It says on wikipedia that "Flash of Two Worlds" came about because fans were complaining about the continuity discrepancy in Flash, where Barry Allen was supposed to have been inspired by Flash comic books he read as a kid. Of course, the Jay Garrick Flash had teamed up with Superman, but was a fictional character to Barry.
However, I find no official source that says that that was the official impetus. Actually, that seems to be the least of their continuity problems. How about the fact that in the Golden Age, Superman debuted as an adult, and they had since come out with the adventures of Superboy? Or the fact that heroes like Wonder Woman, Green Arrow, and Aquaman, had all had their origin stories rewritten in their own comics by that point. GA and Aquaman's were done through Flashbacks, but WW's adventures simply started anew as of issue #98. Then there's the whole issue of the fact that the Golden Age heroes had fought in WWII, whereas in the silver age, they were still young.

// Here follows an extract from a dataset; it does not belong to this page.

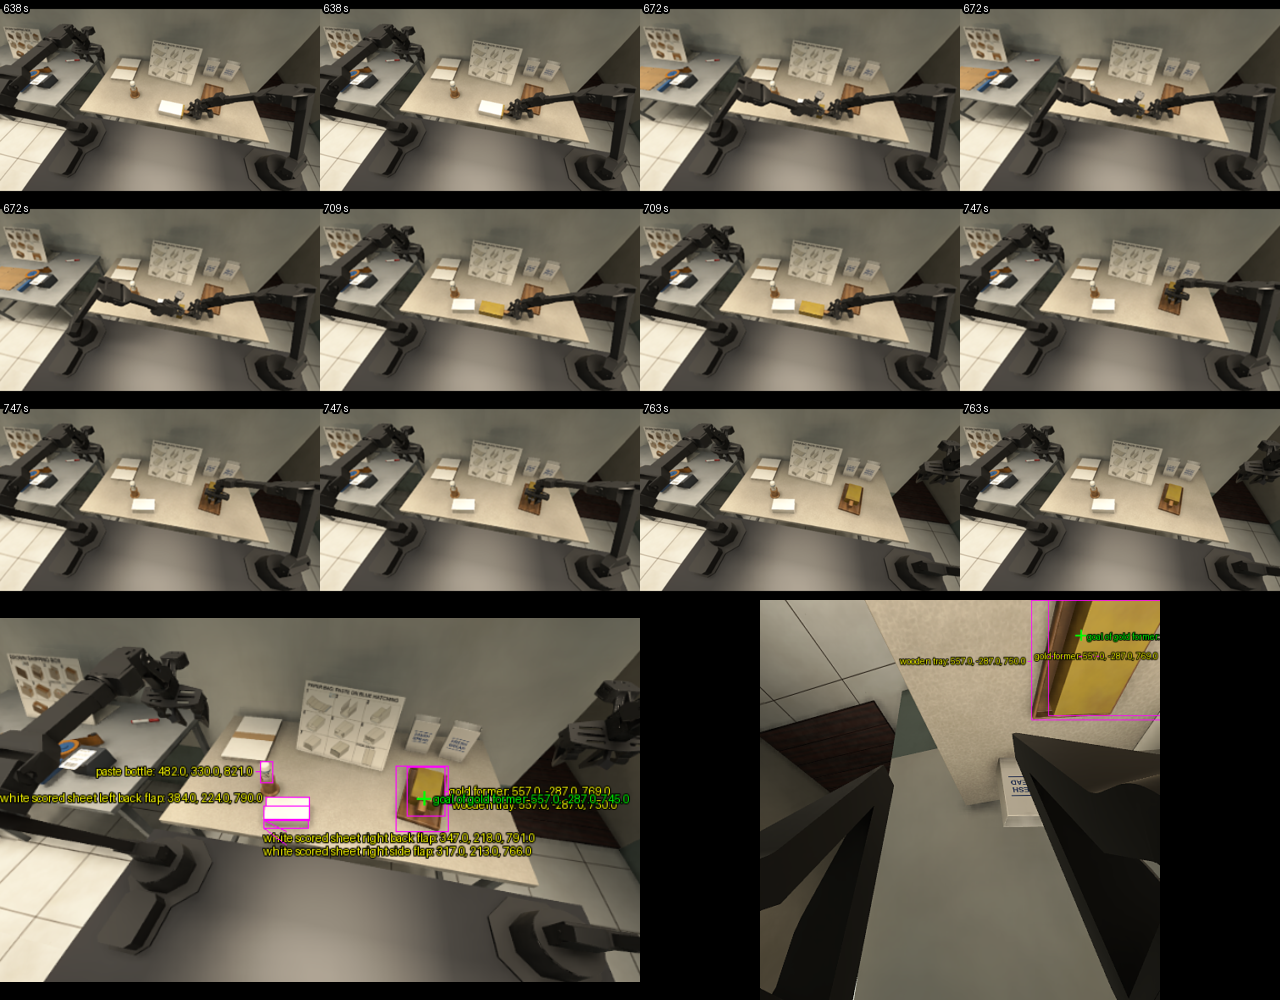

It seems to me it wasn't so much that there were all these "continuity errors" so much as that the DC editorial staff had already thrown all the Golden Age adventures into the bin of "didn't happen," or "not still in continuity." They had happened in a different comic book continuity. It seems to me that what Gardner Fox did with ""Flash of Two Worlds" was not to fix continuity errors so much as to take what was already obviously an alternate, defunct comics continuity,and actually bring it back and sync it with the current continuity. But I've always heard that it was "to fix continuity errors."
What do you guys think? Any historical sources I might actually look at to confirm any of this?